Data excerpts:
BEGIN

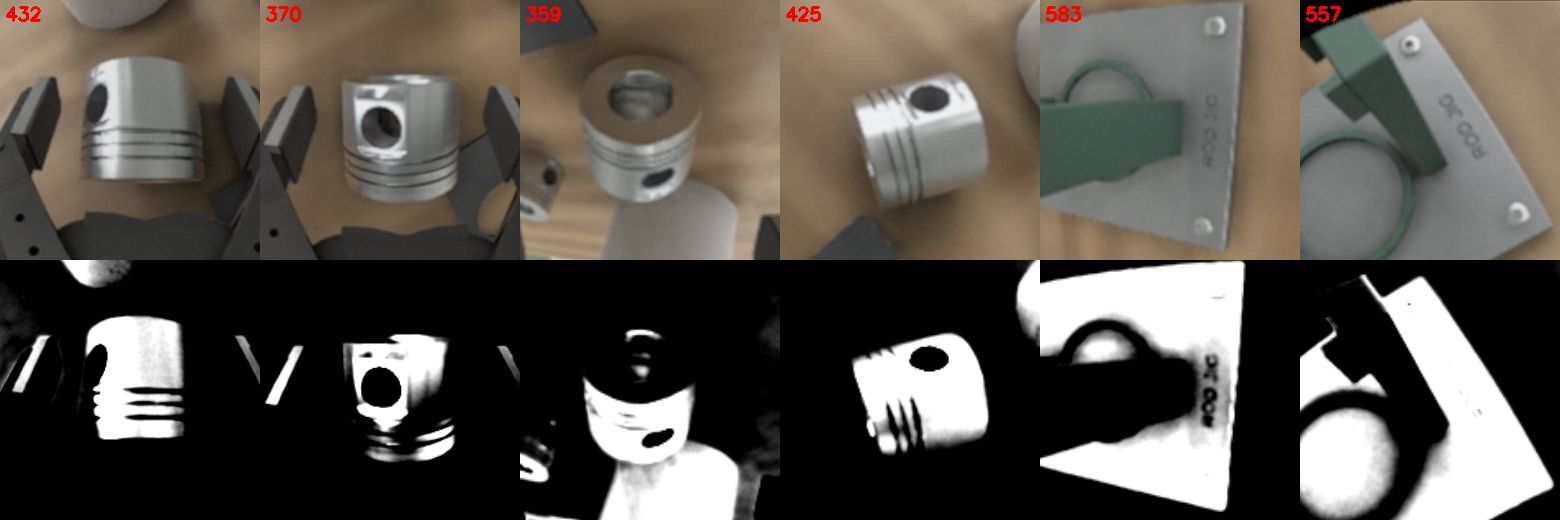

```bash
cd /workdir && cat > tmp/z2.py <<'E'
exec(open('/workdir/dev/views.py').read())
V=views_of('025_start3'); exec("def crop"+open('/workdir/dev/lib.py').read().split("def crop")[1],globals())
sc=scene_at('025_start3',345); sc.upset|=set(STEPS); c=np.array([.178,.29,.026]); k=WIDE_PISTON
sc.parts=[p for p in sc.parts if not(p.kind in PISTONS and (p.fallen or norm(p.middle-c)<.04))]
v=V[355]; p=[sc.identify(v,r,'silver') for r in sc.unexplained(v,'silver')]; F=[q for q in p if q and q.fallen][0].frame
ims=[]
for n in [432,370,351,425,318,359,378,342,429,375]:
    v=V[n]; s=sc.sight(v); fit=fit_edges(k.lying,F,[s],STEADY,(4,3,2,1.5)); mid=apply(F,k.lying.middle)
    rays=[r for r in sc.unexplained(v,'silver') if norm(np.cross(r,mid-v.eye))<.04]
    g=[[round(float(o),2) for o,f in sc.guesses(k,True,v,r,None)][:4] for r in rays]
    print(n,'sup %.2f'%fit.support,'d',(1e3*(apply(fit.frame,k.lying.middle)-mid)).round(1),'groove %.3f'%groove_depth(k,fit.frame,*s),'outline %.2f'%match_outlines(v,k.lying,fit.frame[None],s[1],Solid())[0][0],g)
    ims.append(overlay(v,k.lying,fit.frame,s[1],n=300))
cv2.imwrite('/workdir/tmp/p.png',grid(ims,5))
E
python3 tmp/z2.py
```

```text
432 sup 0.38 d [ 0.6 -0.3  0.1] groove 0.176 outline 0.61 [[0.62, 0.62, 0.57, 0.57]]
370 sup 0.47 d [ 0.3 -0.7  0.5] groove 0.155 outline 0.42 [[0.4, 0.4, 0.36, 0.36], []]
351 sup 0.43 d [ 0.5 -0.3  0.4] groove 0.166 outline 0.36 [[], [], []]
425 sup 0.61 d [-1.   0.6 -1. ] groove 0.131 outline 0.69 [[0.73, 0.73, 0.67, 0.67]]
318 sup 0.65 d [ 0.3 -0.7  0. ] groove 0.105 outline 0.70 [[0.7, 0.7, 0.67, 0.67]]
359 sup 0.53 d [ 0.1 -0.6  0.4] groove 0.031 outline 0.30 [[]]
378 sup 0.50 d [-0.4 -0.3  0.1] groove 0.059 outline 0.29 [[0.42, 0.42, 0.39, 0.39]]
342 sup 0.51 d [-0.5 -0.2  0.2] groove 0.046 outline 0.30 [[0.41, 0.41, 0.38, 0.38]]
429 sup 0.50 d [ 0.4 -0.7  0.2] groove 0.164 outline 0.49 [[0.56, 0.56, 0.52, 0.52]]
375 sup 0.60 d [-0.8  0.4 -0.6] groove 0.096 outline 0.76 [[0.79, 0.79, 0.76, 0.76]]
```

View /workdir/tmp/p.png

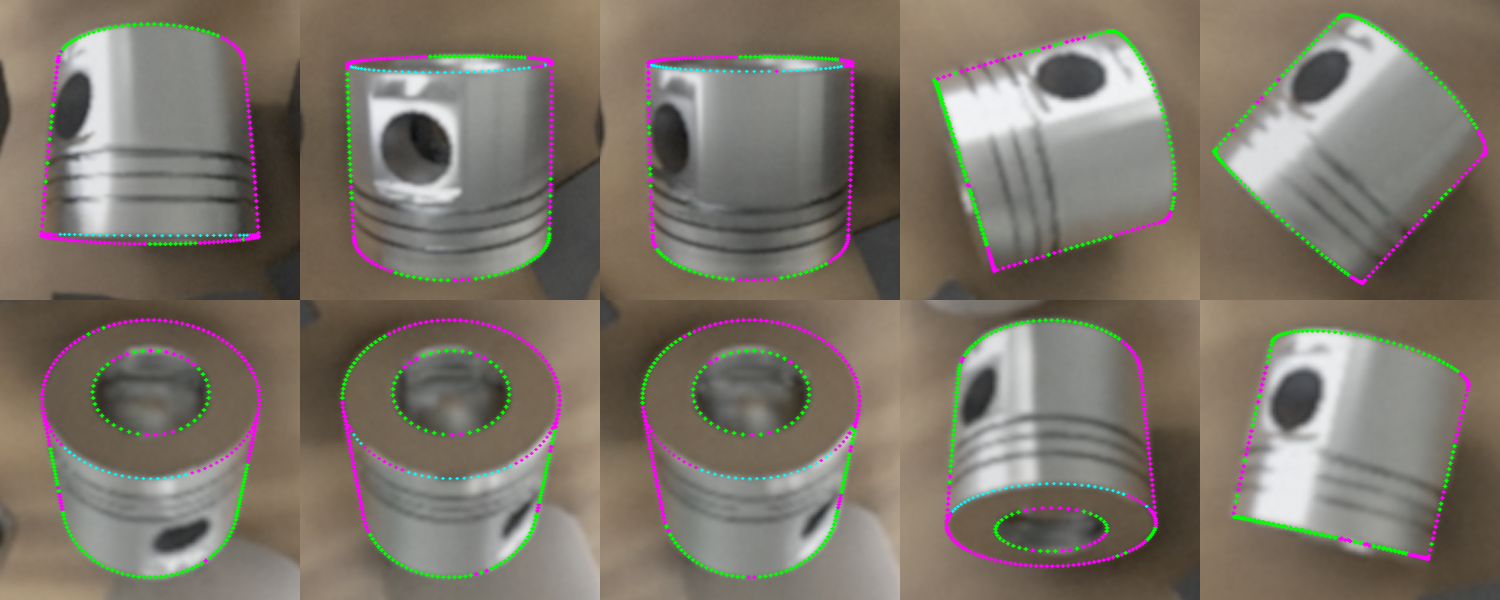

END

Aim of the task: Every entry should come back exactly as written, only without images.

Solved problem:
```bash
cd /workdir && cat > tmp/z2.py <<'E'
exec(open('/workdir/dev/views.py').read())
V=views_of('025_start3'); exec("def crop"+open('/workdir/dev/lib.py').read().split("def crop")[1],globals())
sc=scene_at('025_start3',345); sc.upset|=set(STEPS); c=np.array([.178,.29,.026]); k=WIDE_PISTON
sc.parts=[p for p in sc.parts if not(p.kind in PISTONS and (p.fallen or norm(p.middle-c)<.04))]
v=V[355]; p=[sc.identify(v,r,'silver') for r in sc.unexplained(v,'silver')]; F=[q for q in p if q and q.fallen][0].frame
ims=[]
for n in [432,370,351,425,318,359,378,342,429,375]:
    v=V[n]; s=sc.sight(v); fit=fit_edges(k.lying,F,[s],STEADY,(4,3,2,1.5)); mid=apply(F,k.lying.middle)
    rays=[r for r in sc.unexplained(v,'silver') if norm(np.cross(r,mid-v.eye))<.04]
    g=[[round(float(o),2) for o,f in sc.guesses(k,True,v,r,None)][:4] for r in rays]
    print(n,'sup %.2f'%fit.support,'d',(1e3*(apply(fit.frame,k.lying.middle)-mid)).round(1),'groove %.3f'%groove_depth(k,fit.frame,*s),'outline %.2f'%match_outlines(v,k.lying,fit.frame[None],s[1],Solid())[0][0],g)
    ims.append(overlay(v,k.lying,fit.frame,s[1],n=300))
cv2.imwrite('/workdir/tmp/p.png',grid(ims,5))
E
python3 tmp/z2.py
```

```text
432 sup 0.38 d [ 0.6 -0.3  0.1] groove 0.176 outline 0.61 [[0.62, 0.62, 0.57, 0.57]]
370 sup 0.47 d [ 0.3 -0.7  0.5] groove 0.155 outline 0.42 [[0.4, 0.4, 0.36, 0.36], []]
351 sup 0.43 d [ 0.5 -0.3  0.4] groove 0.166 outline 0.36 [[], [], []]
425 sup 0.61 d [-1.   0.6 -1. ] groove 0.131 outline 0.69 [[0.73, 0.73, 0.67, 0.67]]
318 sup 0.65 d [ 0.3 -0.7  0. ] groove 0.105 outline 0.70 [[0.7, 0.7, 0.67, 0.67]]
359 sup 0.53 d [ 0.1 -0.6  0.4] groove 0.031 outline 0.30 [[]]
378 sup 0.50 d [-0.4 -0.3  0.1] groove 0.059 outline 0.29 [[0.42, 0.42, 0.39, 0.39]]
342 sup 0.51 d [-0.5 -0.2  0.2] groove 0.046 outline 0.30 [[0.41, 0.41, 0.38, 0.38]]
429 sup 0.50 d [ 0.4 -0.7  0.2] groove 0.164 outline 0.49 [[0.56, 0.56, 0.52, 0.52]]
375 sup 0.60 d [-0.8  0.4 -0.6] groove 0.096 outline 0.76 [[0.79, 0.79, 0.76, 0.76]]
```

View /workdir/tmp/p.png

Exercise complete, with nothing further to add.